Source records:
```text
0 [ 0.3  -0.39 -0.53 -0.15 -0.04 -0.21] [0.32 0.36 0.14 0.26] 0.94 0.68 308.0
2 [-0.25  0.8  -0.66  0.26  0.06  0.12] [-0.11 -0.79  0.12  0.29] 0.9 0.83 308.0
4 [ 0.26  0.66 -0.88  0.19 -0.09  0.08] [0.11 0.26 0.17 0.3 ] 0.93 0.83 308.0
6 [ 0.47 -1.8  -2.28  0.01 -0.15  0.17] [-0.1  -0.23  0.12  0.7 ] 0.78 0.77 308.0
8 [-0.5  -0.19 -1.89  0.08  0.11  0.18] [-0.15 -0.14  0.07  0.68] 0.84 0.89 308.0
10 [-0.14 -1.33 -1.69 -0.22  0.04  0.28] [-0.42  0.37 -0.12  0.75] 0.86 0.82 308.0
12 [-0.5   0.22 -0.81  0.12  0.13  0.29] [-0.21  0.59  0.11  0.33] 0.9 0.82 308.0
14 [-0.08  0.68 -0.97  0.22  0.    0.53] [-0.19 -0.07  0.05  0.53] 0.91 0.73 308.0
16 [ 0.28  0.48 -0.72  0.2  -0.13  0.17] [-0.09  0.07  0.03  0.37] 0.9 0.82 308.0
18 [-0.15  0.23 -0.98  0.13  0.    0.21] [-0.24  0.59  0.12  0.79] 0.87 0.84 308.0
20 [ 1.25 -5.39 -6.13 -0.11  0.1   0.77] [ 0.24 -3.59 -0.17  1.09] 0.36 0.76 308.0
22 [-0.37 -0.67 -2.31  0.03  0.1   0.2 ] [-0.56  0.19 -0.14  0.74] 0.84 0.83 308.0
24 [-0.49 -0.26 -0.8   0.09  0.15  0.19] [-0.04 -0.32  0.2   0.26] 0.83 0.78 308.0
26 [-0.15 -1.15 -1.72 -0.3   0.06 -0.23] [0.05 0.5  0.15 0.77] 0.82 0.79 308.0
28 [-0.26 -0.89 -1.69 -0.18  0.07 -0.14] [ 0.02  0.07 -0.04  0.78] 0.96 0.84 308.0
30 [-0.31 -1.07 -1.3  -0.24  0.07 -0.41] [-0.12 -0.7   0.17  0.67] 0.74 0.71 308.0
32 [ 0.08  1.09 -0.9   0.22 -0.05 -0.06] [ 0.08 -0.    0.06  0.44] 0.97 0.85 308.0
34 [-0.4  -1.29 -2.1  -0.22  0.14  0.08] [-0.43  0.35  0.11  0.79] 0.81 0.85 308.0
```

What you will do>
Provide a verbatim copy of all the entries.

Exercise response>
```text
0 [ 0.3  -0.39 -0.53 -0.15 -0.04 -0.21] [0.32 0.36 0.14 0.26] 0.94 0.68 308.0
2 [-0.25  0.8  -0.66  0.26  0.06  0.12] [-0.11 -0.79  0.12  0.29] 0.9 0.83 308.0
4 [ 0.26  0.66 -0.88  0.19 -0.09  0.08] [0.11 0.26 0.17 0.3 ] 0.93 0.83 308.0
6 [ 0.47 -1.8  -2.28  0.01 -0.15  0.17] [-0.1  -0.23  0.12  0.7 ] 0.78 0.77 308.0
8 [-0.5  -0.19 -1.89  0.08  0.11  0.18] [-0.15 -0.14  0.07  0.68] 0.84 0.89 308.0
10 [-0.14 -1.33 -1.69 -0.22  0.04  0.28] [-0.42  0.37 -0.12  0.75] 0.86 0.82 308.0
12 [-0.5   0.22 -0.81  0.12  0.13  0.29] [-0.21  0.59  0.11  0.33] 0.9 0.82 308.0
14 [-0.08  0.68 -0.97  0.22  0.    0.53] [-0.19 -0.07  0.05  0.53] 0.91 0.73 308.0
16 [ 0.28  0.48 -0.72  0.2  -0.13  0.17] [-0.09  0.07  0.03  0.37] 0.9 0.82 308.0
18 [-0.15  0.23 -0.98  0.13  0.    0.21] [-0.24  0.59  0.12  0.79] 0.87 0.84 308.0
20 [ 1.25 -5.39 -6.13 -0.11  0.1   0.77] [ 0.24 -3.59 -0.17  1.09] 0.36 0.76 308.0
22 [-0.37 -0.67 -2.31  0.03  0.1   0.2 ] [-0.56  0.19 -0.14  0.74] 0.84 0.83 308.0
24 [-0.49 -0.26 -0.8   0.09  0.15  0.19] [-0.04 -0.32  0.2   0.26] 0.83 0.78 308.0
26 [-0.15 -1.15 -1.72 -0.3   0.06 -0.23] [0.05 0.5  0.15 0.77] 0.82 0.79 308.0
28 [-0.26 -0.89 -1.69 -0.18  0.07 -0.14] [ 0.02  0.07 -0.04  0.78] 0.96 0.84 308.0
30 [-0.31 -1.07 -1.3  -0.24  0.07 -0.41] [-0.12 -0.7   0.17  0.67] 0.74 0.71 308.0
32 [ 0.08  1.09 -0.9   0.22 -0.05 -0.06] [ 0.08 -0.    0.06  0.44] 0.97 0.85 308.0
34 [-0.4  -1.29 -2.1  -0.22  0.14  0.08] [-0.43  0.35  0.11  0.79] 0.81 0.85 308.0
```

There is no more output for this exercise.